De acordo com o Direito Internacional Humanitário, a obrigação de garantir a segurança para que as pessoas possam sair das áreas que estão a sofrer bombardeamentos é das partes envolvidas na guerra, principalmente da parte que tem o controlo da localidade naquele momento.

Quando é preciso abrir uma operação maior, nós entramos como fizemos em Azovstal, onde houve um acordo entre as partes que permitiram a abertura de um corredor para que pudessem fazer a evacuação. As duas partes pediram o nosso apoio para garantir que tudo fosse feito de uma forma segura e de acordo com a lei.

Os trabalhadores da ONU sofrem ameaças no terreno no território sob controlo russo?

Temos limitações para o nosso trabalho nos territórios que estão sob controlo da Federação Russa. Não temos garantias de segurança, os movimentos são controlados. Temos muitos impedimentos e torna-se muito complicado trabalhar. As consequências disso são o sofrimento da população. Dos 16 milhões de pessoas que receberam ajuda alimentar no ano passado na Ucrânia, pouco mais de um milhão estava nessas áreas que estão sob controlo da Federação Russa. Não é suficiente.

O nosso trabalho teria de ser muito maior.
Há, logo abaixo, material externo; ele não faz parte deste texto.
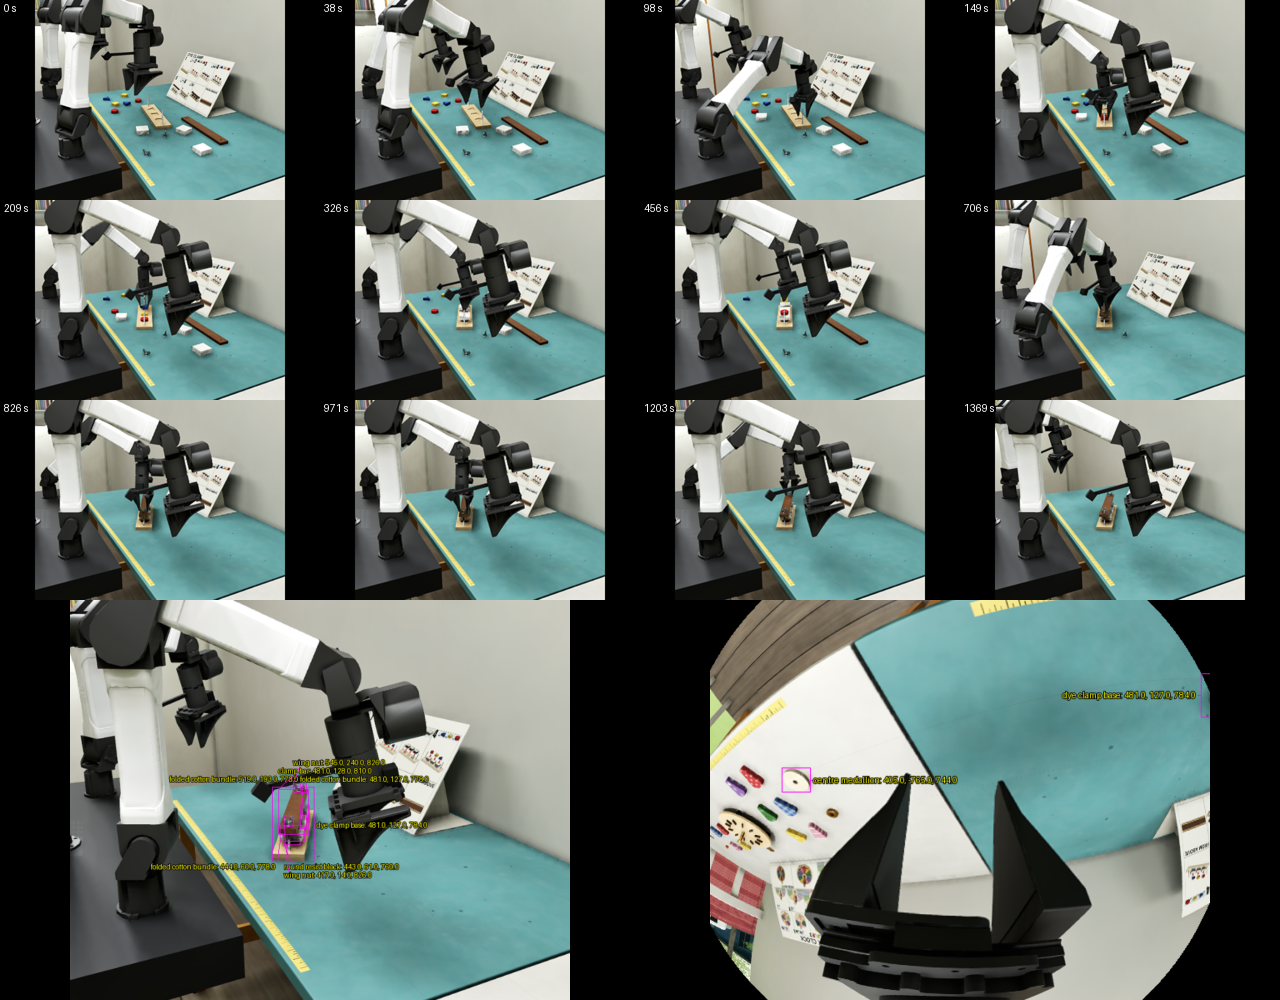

Vemos o sofrimento muito próximo da frente de batalha aqui na Ucrânia e estamos convencidos que a cinco quilómetros dali, do outro lado dessa linha imaginária, mas muito real a separar os dois lados, a situação não é diferente. É tão grave como do lado de cá. E não temos capacidade para responder a isso. É uma situação grave que não deveria acontecer.

Um ano depois do início da guerra qual é a vossa prioridade em relação às crianças?

A guerra fez com que milhões e milhões de crianças não tivessem garantias de continuar a sua educação. Mais de cinco milhões de crianças estão aqui no país precisam de algum tipo de apoio para que isso continue. E há também o trauma que isso gera nas crianças.

Imagine o que é viver, dia sim dia não, a correr para os refúgios subterrâneos onde passam horas. Há crianças na Ucrânia que já falam de bombas como algo natural, conseguem diferenciar os tipos de armamento que está a ser usado. Isso não é normal. O trauma que cria é muito grande e gera um impacto no desenvolvimento dessas crianças e na capacidade de ir estudar para a escola.

A educação não está garantida aqui na Ucrânia para todas as crianças, por causa da energia elétrica. Quando falha a energia, não há capacidade de fazer a aula online. Um terço das crianças não voltou às escolas por causa desses empecilhos. O nosso trabalho é tentar que isso não seja assim, que não tenhamos uma geração perdida e de crianças que não possam ir à escola.

A Unicef e outras organizações parceiras estão a fazer com que as escolas estejam preparadas, para que tenham abrigos subterrâneos para que as aulas possam continuar mesmo que sejam bombardeadas, produzir materiais que foram perdidos, preparar professores para lidar com essa situação.

Os professores estão sob uma pressão brutal neste momento e é preciso prepará-los mentalmente e inclusive para ajudar psicologicamente as crianças que estão a voltar para as escolas. O nosso trabalho é garantir que a educação continue e que essas crianças estejam protegidas. Não há lugar melhor para proteger as crianças do que ir para a escola.

Qual é a intervenção da ONU na delicada questão das crianças desaparecidas?

É um tema muito complicado, sensível e doloroso para a população ucraniana. O Governo trouxe o tema ao nosso conhecimento. Não temos a informação necessária para determinar o que está a acontecer e qual o número de crianças. Fizemos um compromisso com o Governo da Ucrânia.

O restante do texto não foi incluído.